Pelo motivo dos 1025 anos do "Batismo da Rússia" (o rei São Vladimir, neto de Santa Olga, cristianizou toda a Rússia original -na Ucrânia- no ano 998), o novo Vladimir convocou os líderes das igrejas ortodoxas para reforçar seu papel como protetor dos cristãos, lamentando que a Europa e a América não façam nada pelos cristãos perseguidos nas terras do Islã.
Constantino convocava concílios...
Se o imperador Constantino e seus herdeiros convocaram concílios na Segunda Roma (Constantinopla), Putin representa sua liderança protetora da Terceira Roma, e chamou delegações de 15 igrejas ortodoxas auto-céfalas que somam uns 225 milhões de cristãos (a imensa maioria na Rússia, onde os praticantes são escassos: entre 2 e 5% dos ortodoxos vão à Igreja, inclusive na Páscoa).
As 15 igrejas assistentes:
- Constantinopla
- Alexandria (ortodoxos do Egito e da África, não são coptos)
- Antioquia (ortodoxos sírios)
- Jerusalém
- Geórgia
- Sérvia
- Albânia
- Romênia
- Bulgária
- Chipre
- Polônia
- Tcheca
- Eslováquia
- Grécia
- Rússia
- Igreja Ortodoxa Russa na América
Mesmo participando os Patriarcas da Rússia, Geórgia, Romênia e outros países, o Patriarca ecumênico Bartolomeu I de Constantinopla enviou só um delegado de posição menor.
As Igrejas ortodoxas ali reunidas decidiram emitir uma declaração alertando sobre a ameaça de desaparição dos cristãos na Síria por causa da guerra civil, sob a qual se solapa uma perseguição direta e violenta contra a minoria cristã.

Toda Síria afeta todo Oriente
"Não devemos permitir a desolação do Oriente Médio do ponto de vista da presença da cristandade. Isso seria uma catástrofe da civilização. Nossas origens estão ali, dali provém nossa fé", avisou o Patriarca Kiril de Moscou.

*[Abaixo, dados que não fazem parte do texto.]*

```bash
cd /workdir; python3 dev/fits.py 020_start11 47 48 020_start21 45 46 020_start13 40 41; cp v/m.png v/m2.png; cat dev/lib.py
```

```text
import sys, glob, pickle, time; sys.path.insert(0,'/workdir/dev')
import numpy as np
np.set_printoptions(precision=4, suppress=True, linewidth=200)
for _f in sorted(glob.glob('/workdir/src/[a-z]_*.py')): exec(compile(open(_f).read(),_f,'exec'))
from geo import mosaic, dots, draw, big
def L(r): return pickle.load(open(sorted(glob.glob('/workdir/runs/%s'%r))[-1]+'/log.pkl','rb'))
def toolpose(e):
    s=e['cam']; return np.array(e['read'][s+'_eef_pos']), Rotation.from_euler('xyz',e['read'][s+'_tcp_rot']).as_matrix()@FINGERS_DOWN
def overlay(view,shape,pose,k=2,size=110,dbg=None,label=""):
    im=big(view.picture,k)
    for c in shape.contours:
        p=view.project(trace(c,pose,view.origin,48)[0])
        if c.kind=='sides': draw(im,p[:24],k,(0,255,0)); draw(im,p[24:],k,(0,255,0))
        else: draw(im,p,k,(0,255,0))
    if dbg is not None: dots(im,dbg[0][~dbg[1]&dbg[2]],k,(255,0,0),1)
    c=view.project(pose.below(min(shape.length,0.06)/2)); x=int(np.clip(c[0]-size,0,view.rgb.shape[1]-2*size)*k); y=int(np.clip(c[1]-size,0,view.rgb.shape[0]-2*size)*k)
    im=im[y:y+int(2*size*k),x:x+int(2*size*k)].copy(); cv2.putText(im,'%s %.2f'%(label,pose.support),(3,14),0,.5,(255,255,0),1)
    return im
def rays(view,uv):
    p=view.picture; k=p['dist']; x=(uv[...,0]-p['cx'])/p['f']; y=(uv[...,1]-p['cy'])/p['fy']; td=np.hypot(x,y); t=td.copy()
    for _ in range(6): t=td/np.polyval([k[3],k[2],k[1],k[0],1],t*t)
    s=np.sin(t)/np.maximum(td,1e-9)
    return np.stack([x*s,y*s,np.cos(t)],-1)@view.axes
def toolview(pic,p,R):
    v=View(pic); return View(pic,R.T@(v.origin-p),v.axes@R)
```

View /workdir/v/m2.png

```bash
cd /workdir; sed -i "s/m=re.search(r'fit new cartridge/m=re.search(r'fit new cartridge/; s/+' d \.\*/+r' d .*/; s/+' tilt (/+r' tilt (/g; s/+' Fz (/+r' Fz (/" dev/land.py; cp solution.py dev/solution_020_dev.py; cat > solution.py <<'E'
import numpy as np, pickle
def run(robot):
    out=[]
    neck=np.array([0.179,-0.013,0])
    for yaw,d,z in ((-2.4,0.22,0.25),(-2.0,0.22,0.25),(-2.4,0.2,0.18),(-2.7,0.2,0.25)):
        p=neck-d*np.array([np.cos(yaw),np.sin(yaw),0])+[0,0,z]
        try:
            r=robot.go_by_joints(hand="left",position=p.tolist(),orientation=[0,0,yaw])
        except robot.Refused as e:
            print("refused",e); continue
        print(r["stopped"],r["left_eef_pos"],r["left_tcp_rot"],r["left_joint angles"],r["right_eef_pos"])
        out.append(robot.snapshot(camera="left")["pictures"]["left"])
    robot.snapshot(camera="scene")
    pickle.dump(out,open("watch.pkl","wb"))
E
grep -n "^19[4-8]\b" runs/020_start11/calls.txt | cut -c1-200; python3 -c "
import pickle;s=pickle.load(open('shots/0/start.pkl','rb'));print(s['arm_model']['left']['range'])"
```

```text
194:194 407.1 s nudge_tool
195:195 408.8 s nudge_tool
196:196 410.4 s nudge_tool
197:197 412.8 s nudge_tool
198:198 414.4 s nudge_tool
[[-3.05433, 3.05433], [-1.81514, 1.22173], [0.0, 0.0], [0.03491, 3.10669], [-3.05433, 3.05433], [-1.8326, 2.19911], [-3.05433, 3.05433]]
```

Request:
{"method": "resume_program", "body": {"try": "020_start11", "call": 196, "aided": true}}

O patriarca russo recordou que no passado já houve outros casos em que os cristãos ortodoxos foram expulsos dessa região de maioria muçulmana. E advertiu que o que ocorrer com a comunidade cristã na Síria influirá na sorte dos cristãos em todo Oriente Médio.
Rússia, exemplo de paz inter-religiosa
Putin falou como um estadista com visão global tentando despertar a comunidade internacional. Recordou que se violam os direitos das minorias religiosas em todo o mundo, especialmente os dos cristãos, e que a humanidade "deve tomar medidas para freá-lo". Mencionou "especialmente o Oriente Médio e a África do Norte".
E postulou o exemplo da Rússia como país de grande tamanho, com grande diversidade religiosa, abundância de população muçulmana e "enorme experiência em chegar a um acordo e uma paz inter-confessional", experiência que a Rússia está disposta a compartilhar.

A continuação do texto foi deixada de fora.